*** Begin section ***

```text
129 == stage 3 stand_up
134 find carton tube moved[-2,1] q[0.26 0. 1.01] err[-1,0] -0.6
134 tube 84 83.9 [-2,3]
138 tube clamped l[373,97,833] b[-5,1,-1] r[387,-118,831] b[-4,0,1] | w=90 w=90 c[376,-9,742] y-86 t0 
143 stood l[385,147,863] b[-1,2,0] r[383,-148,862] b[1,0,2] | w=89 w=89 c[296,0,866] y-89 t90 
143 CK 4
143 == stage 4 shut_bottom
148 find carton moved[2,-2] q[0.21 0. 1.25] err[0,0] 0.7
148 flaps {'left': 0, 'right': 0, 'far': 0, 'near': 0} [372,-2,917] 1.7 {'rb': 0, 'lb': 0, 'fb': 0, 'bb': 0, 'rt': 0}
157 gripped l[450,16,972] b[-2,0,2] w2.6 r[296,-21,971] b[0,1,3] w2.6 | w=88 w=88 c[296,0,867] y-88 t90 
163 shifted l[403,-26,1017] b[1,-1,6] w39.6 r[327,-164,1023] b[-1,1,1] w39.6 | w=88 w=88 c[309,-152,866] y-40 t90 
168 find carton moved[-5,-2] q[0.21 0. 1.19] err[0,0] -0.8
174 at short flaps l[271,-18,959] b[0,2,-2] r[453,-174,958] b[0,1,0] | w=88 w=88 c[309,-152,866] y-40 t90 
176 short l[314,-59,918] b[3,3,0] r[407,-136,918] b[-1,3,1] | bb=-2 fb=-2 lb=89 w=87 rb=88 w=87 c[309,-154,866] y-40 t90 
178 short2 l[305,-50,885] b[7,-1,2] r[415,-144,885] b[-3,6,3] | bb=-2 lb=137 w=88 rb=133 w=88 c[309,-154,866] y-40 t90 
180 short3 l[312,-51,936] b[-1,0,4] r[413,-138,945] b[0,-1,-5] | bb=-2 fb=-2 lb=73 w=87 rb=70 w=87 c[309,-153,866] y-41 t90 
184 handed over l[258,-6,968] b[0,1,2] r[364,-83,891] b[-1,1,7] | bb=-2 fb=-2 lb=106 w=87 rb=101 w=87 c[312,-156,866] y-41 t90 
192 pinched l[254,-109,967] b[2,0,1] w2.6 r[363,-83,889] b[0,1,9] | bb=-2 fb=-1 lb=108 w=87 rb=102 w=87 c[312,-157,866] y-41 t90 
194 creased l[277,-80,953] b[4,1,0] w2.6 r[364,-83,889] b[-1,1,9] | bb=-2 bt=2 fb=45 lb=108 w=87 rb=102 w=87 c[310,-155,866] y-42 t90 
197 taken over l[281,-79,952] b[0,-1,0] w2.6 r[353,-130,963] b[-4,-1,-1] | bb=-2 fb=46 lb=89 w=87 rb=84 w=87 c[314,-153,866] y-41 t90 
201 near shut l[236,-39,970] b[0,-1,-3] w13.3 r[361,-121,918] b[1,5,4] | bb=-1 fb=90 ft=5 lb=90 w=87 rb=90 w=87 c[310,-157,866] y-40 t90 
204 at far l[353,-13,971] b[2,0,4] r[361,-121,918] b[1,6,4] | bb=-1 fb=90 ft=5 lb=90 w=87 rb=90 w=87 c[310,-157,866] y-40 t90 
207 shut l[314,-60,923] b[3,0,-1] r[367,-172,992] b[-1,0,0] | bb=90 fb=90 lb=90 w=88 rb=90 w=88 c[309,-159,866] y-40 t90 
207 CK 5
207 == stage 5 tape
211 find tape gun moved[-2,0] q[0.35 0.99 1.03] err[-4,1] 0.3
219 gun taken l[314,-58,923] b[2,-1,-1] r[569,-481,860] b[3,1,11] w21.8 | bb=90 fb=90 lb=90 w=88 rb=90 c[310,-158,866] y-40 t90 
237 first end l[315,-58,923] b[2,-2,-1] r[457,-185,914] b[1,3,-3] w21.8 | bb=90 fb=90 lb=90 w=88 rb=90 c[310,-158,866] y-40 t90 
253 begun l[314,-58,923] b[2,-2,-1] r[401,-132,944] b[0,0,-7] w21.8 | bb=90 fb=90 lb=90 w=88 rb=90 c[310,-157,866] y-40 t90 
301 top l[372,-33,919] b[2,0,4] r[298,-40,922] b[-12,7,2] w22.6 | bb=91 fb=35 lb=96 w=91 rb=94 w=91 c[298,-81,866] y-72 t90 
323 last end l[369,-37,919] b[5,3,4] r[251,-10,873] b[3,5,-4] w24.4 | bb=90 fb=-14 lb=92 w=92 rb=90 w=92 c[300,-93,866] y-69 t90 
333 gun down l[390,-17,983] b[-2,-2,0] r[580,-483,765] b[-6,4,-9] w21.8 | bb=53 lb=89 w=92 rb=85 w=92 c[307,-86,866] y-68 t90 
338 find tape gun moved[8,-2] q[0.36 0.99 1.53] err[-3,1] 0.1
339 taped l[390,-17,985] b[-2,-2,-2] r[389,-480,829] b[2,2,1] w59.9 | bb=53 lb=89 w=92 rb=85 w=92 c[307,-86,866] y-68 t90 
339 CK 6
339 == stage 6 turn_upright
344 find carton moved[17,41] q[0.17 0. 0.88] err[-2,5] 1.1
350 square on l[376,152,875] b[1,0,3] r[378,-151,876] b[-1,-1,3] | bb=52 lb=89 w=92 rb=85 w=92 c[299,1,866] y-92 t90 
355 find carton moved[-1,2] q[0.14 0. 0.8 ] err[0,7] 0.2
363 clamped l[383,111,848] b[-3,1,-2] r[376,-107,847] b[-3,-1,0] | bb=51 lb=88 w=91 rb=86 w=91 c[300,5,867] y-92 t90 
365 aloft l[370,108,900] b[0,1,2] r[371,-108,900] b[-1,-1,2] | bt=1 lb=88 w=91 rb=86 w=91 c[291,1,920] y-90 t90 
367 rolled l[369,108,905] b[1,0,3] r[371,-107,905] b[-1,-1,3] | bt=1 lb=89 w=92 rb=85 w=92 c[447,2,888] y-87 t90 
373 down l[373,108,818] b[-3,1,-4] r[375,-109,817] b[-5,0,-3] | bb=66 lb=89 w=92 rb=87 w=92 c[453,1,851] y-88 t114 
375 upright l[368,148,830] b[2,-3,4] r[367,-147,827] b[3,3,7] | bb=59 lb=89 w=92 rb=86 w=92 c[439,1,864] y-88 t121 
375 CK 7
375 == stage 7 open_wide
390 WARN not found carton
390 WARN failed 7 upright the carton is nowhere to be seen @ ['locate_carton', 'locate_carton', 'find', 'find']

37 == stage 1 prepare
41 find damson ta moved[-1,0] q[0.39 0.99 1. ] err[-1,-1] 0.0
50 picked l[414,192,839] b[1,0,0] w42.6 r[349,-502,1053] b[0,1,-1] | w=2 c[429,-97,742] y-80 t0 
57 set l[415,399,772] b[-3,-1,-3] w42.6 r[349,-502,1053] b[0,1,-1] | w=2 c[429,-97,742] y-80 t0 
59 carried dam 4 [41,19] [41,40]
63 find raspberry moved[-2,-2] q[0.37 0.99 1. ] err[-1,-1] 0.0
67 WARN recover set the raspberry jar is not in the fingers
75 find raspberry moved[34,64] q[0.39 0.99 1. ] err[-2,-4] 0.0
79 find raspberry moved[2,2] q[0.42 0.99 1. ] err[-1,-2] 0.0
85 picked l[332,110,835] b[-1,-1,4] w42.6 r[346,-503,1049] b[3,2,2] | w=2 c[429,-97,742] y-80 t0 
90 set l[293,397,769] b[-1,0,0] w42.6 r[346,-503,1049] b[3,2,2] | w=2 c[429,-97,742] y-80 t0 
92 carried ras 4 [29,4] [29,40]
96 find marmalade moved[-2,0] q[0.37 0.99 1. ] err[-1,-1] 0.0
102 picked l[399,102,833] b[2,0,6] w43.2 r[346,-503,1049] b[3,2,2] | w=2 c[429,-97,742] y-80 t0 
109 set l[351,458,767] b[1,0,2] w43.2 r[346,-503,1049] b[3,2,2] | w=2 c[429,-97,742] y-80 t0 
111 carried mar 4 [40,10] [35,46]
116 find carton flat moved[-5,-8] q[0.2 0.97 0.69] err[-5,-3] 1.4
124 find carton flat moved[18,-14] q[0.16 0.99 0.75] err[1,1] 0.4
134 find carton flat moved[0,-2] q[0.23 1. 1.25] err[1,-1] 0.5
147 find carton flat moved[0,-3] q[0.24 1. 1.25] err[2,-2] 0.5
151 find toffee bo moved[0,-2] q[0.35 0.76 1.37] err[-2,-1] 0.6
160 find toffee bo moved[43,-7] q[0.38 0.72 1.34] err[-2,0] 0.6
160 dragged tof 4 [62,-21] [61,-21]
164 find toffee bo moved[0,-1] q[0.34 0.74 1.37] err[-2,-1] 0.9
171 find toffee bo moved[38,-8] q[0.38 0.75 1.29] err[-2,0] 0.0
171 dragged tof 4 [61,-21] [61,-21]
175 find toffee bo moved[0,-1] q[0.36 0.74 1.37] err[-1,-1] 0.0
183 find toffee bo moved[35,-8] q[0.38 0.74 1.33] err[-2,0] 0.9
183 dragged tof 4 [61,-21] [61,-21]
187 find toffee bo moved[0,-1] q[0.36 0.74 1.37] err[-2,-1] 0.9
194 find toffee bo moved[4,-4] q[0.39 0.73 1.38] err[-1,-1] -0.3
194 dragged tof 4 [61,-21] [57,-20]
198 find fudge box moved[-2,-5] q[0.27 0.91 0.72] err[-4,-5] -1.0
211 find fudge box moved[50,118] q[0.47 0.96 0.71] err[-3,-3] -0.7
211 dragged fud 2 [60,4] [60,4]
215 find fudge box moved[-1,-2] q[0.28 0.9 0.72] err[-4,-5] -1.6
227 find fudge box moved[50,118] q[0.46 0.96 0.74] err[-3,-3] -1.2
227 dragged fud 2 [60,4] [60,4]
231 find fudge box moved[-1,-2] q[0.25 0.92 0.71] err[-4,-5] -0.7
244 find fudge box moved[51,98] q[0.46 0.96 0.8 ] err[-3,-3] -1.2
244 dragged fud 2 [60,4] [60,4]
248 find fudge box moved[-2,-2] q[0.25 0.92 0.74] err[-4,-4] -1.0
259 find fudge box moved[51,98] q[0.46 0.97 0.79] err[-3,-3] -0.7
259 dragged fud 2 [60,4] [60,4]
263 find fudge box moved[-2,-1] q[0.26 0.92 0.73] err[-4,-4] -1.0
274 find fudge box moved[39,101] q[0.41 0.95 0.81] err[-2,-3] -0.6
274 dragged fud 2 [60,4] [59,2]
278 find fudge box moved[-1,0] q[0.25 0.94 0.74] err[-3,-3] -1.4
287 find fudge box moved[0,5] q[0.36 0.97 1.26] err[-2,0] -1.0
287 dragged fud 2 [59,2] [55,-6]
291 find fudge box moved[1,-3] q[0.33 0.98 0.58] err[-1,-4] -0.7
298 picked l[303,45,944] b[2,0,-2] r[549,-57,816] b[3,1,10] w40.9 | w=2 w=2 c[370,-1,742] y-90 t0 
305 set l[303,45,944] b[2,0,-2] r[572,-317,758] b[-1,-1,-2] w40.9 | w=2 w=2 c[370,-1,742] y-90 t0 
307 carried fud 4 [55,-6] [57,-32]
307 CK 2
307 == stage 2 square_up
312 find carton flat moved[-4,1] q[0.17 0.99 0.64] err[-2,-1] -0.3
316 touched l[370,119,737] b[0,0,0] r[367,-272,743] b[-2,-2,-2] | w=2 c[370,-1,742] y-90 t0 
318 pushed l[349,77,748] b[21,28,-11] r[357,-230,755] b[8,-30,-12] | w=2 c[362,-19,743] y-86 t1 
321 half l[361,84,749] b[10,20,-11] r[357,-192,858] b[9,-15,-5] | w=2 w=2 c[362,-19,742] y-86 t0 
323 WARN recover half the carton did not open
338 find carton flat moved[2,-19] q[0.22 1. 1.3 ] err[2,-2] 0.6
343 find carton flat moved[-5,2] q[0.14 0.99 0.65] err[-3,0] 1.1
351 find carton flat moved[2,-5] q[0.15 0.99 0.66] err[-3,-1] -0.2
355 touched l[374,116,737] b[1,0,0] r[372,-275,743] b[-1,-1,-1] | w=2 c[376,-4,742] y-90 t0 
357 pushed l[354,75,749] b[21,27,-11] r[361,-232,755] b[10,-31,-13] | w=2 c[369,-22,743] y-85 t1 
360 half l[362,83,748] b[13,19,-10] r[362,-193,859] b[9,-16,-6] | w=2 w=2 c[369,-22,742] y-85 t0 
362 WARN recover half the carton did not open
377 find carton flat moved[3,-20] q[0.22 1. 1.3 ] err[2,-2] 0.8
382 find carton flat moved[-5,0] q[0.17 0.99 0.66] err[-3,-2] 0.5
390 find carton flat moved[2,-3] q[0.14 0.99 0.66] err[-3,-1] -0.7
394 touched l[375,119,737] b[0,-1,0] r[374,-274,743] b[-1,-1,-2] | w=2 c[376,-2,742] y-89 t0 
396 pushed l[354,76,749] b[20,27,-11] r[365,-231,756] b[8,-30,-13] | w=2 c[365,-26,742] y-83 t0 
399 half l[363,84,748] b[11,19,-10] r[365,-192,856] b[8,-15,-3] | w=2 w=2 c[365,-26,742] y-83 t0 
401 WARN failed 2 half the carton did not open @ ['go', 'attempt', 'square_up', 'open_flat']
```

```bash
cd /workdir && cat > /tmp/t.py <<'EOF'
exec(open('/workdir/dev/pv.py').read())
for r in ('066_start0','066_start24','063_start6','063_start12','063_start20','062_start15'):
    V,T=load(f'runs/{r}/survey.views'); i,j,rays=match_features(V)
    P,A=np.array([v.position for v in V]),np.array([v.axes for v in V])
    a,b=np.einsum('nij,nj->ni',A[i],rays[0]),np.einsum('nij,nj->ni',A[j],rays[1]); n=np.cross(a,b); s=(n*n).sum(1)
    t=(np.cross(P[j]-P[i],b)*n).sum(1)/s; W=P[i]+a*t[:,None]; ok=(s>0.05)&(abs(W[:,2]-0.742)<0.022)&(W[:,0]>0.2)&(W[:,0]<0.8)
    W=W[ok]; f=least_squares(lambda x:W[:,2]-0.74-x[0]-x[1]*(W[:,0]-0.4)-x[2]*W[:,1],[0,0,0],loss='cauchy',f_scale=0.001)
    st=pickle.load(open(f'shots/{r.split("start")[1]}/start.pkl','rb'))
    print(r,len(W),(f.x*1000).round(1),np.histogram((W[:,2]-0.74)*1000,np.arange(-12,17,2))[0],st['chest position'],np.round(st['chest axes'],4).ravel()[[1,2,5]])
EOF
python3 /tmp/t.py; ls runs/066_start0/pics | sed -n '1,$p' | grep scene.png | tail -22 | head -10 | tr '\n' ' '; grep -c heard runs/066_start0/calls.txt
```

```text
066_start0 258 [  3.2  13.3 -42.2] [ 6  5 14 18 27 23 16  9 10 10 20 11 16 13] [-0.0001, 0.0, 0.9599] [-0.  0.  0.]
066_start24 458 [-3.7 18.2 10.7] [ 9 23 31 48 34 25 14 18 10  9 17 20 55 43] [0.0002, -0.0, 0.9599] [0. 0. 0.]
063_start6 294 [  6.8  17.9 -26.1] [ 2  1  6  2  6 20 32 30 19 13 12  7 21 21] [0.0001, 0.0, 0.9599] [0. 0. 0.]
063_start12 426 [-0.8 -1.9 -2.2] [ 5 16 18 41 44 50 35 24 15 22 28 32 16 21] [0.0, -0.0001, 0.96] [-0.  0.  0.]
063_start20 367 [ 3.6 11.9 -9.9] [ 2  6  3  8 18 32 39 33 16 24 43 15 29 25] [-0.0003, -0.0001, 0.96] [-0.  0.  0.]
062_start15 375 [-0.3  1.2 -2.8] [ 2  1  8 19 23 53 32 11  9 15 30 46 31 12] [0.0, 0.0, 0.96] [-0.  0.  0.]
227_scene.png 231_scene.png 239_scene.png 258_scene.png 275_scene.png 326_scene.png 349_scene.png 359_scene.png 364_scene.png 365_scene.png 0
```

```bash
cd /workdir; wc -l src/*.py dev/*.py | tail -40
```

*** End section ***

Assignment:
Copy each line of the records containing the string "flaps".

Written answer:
148 flaps {'left': 0, 'right': 0, 'far': 0, 'near': 0} [372,-2,917] 1.7 {'rb': 0, 'lb': 0, 'fb': 0, 'bb': 0, 'rt': 0}
174 at short flaps l[271,-18,959] b[0,2,-2] r[453,-174,958] b[0,1,0] | w=88 w=88 c[309,-152,866] y-40 t90 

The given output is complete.